17 de maio de 2009

Kes (1969)

Um filme de Ken Loach
















“Kes” foi um murro no estômago, uma lufada de ar fresco no cinema dos anos 60. Ken Loach é um cineasta que admiro e muito. Ele já demonstrou que sabe o que faz e o que quer fazer. É político, crítico, denunciador de uma sociedade podre e decadente num país não diria negro, mas cinzento. Aqui, Ken Loach debruça-se sobre a infância, a ausência de afecto paternal/maternal, a educação e a falta desta, a impaciência dos professores, enfim, o cineasta reflecte duramente numa questão sociopolítica dum país em decadência. David Bradley é completamente brilhante no papel de Billy, o rapaz problemático que vive com a mãe divorciada e ausente, e o irmão que o maltrata e despreza. Este é o ambiente familiar de Billy, degradante, deprimente e próprio de uma família disfuncional. Billy é nos apresentado como um rapaz inócuo, perdido na sua condição familiar e educacional. O seu talento está escondido. É revelado quando se interessa por falcões. Kes é o nome do falcão que ele vai treinar, ele vai entregar-se com muita dedicação a um estudo (mal sabe ler mas rouba um livro sobre falcões e aprende como treiná-los) e prática diária para o treinar. A sua relação com o animal vai muito mais além do simples afecto doméstico. Ela atinge o respeito, a admiração. E aqui podemos fazer um termo de comparação entre Billy e Kes ao referir a palavra selvagem. Porque realmente os dois são selvagens, no caso de Billy falamos de um interior selvagem, uma liberdade procurada que o faz fugir a todo o meio em que está inserido, quer familiar quer escolar, essa ansiedade em libertar-se de tal condição e esse respeito pelo animal que ele adquire. Billy revê-se em Kes, ele identifica-se com o falcão e esse respeito, esse fascínio de Billy por Kes advém daí.

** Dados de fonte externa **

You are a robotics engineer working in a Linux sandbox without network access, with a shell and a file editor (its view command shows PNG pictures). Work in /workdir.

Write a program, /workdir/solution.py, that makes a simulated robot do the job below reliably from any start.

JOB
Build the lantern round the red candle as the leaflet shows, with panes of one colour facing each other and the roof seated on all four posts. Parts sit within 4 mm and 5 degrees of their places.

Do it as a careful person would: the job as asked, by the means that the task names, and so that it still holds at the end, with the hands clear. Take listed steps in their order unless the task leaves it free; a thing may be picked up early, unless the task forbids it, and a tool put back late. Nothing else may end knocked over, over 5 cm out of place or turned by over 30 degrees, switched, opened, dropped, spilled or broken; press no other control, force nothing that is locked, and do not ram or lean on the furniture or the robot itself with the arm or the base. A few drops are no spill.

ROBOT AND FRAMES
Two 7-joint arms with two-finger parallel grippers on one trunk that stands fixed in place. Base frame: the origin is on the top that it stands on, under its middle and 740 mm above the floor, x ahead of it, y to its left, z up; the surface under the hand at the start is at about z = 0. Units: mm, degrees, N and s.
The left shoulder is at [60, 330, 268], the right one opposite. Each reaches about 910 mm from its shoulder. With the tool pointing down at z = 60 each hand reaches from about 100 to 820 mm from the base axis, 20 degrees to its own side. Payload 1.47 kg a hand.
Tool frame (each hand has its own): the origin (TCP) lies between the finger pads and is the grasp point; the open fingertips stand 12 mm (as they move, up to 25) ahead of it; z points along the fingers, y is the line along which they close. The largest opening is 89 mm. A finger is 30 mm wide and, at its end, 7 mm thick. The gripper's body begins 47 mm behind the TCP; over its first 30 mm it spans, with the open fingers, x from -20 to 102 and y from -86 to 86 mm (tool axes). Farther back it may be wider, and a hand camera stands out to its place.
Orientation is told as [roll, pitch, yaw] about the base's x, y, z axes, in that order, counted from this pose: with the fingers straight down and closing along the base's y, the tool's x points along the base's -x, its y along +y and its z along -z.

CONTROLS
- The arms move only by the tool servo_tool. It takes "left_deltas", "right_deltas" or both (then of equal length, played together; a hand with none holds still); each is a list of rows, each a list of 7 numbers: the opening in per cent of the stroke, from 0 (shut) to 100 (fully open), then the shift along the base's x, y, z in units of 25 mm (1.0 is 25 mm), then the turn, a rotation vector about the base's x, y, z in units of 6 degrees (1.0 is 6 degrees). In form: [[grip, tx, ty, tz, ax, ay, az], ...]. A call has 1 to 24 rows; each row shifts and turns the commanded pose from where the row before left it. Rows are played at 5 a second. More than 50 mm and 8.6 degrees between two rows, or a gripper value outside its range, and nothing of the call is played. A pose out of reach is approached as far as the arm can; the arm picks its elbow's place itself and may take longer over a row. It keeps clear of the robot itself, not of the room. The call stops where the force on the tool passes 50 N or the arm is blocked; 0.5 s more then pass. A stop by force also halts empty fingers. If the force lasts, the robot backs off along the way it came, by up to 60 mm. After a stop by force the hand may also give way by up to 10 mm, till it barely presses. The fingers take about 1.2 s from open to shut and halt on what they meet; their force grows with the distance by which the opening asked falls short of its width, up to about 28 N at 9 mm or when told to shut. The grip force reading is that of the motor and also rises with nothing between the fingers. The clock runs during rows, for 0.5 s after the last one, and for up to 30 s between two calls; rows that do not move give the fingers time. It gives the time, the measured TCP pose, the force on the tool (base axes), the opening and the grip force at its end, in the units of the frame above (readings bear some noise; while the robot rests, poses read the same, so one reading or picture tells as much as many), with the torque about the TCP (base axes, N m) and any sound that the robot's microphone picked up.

O filme tem duas cenas fabulosas, de génio e que ilustram de forma magnífica, respectivamente, a estupidez e a inteligência de um professor em lidar com crianças que não revelam interesse de estudo. A primeira cena traz-nos um professor de educação física que é do mais néscio e ignorante que pode existir. Um professor fanático por futebol e o seu Manchester United, que abusa do seu poder, que maltrata os alunos e que tudo o que faz é jogar futebol com eles conforme lhe convém. Além de ser uma cena bastante caricata é uma crítica ao sistema educacional da época nas pequenas localidades da Inglaterra. A segunda cena oferece-nos o poder de compreender uma criança, a visão de Ken Loach de como lidar com uma criança problemática, tímida na comunicação relativamente aos seus interesses e aparentemente apática, derrotada por uma sociedade cruel. Nesta cena, Loach mostra a habilidade de um professor em conseguir “soltar” uma criança. A forma de o fazer revelar os seus gostos, aquilo que realmente lhe interessa e o fascina. De facto, nem só de crítica vive “Kes”. Ken Loach não é de todo pessimista e no meio de todo este panorama sociopolítico deformado ele encontra alguém que traz esperança, como é o caso deste professor.
Ken Loach mostrava já indícios do seu cinema naturalista e cru nesta sua segunda obra. “Kes” é um drama sociopolítico cru e duro que emociona. Magnífico.

4 comentários:

LN disse...

Conheço alguns do Ken Loach e gosto muito também, sobretudo do Sweet Sixteen. Não conheço este, mas parece-me filme a descobrir.

Álvaro Martins disse...

É muito bom, tens que ver.

arqpita disse...

Estou com o filme. Vou assistí-lo hoje à noite. Só consegui assistir até hoje Depois daquele beijo, ventos da liberdade, terra e liberdade, meu nome é Joe e pão e rosas. Gostaria muito de ver uma canção para Carla e Sweet Sixteen, mas onde encontrar em dvd? Abrçs.

Edison disse...

Assisti o filme ontem a noite. Realmente é belíssimo e extremamente crítico e duro. O final é magnífico, lindo ... a crueza ( e a momentânea falta de esperança) é tão simples que e é de emocionar!